• A Fight in Hollywood (and Why It Matters for Everyone)

    While many might dismiss the current fight between Hollywood writers and agencies as “rich people’s problems,” the fight actually illuminates important issues about intellectual labor in the current economy — issues that are directly related to the general erosion of the middle class across the country.

    A short recap: last April, the Writers’ Guild of America voted in favor of requiring agencies to adopt a Code of Conduct that bans conflict of interest. This was a response to a fundamental shift (going back to the 1970s) in the business model of major agencies, from commissions paid by clients to “packaging fees” paid by buyers. (A package involves multiple staff elements, such as writer, actor, or director, attached to a project).

    The WGA believes that, by securing their own separate revenue stream, agencies lost the incentive to pursue better compensation for clients. In fact, it’s now possible for agencies to make more while their clients make less. According to the Guild, this conflict of interest resulted in several examples of malpractice, and stagnant writer income, even in the current era of “peak TV.”

    An additional issue is that major agencies have branched out into production through affiliated companies (which they own, but do not operate). This means writers’ representatives can be working under the same corporate umbrella as their employers.

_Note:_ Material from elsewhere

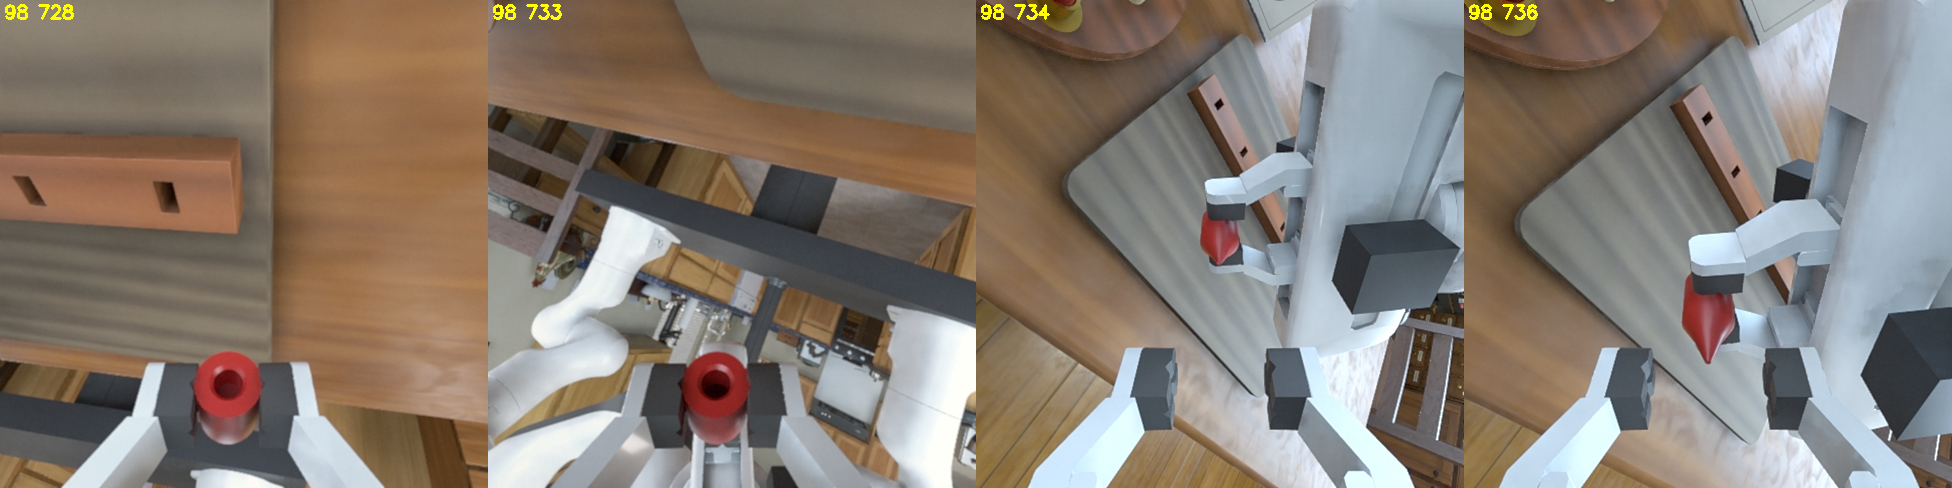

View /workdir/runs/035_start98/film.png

    At the beginning of the WGA campaign, the agencies denied that the conflict of interest existed. Gradually, denial morphed into the notion that conflict exists, but is a natural expression of the complexity of the business. Accordingly, the conflict should be managed, rather than eliminated. To that end, agencies put forth a proposal based on the notions of individual choice and transparency, and offered writers a 1% share of the revenues from the contested fees (subsequently increased to 2%). The WGA insisted on the notion of conflict-free representation, and called for writers to exit all agencies that no longer had an agreement with the Guild. Lawsuits were filed, the fight escalated, and resolution does not seem imminent.

    As a member of the WGA (speaking strictly for myself) I share the Guild’s ultimate goal to realign the interests of agencies and clients. Much as I appreciate all the agents who do their job with dedication and integrity, I believe the systemic issues transcend individual virtue. The purpose of this piece, however, is not to elaborate on the specifics of the dispute, but to look at the big picture, and discuss some of the trends that got us to this point.

    Over the last twenty years or so, many writers (myself included), started realizing that the business was changing dramatically through a simple observation: original ideas were becoming harder to sell. Producers and executives much preferred ideas based on underlying material, and even if they liked an original idea, would suggest backing it into “existing IP.” “Doesn’t need to be very similar. Or even very good. It just needs to be an existing IP.” This seemed counter-intuitive: why change something that already works? Why add cost to the project? Why make it dependent on rights that come with an expiration date? The reason is that the whole machine had switched to a new default setting: “IP” was inherently sexy, and “Original” was becoming a mild pejorative.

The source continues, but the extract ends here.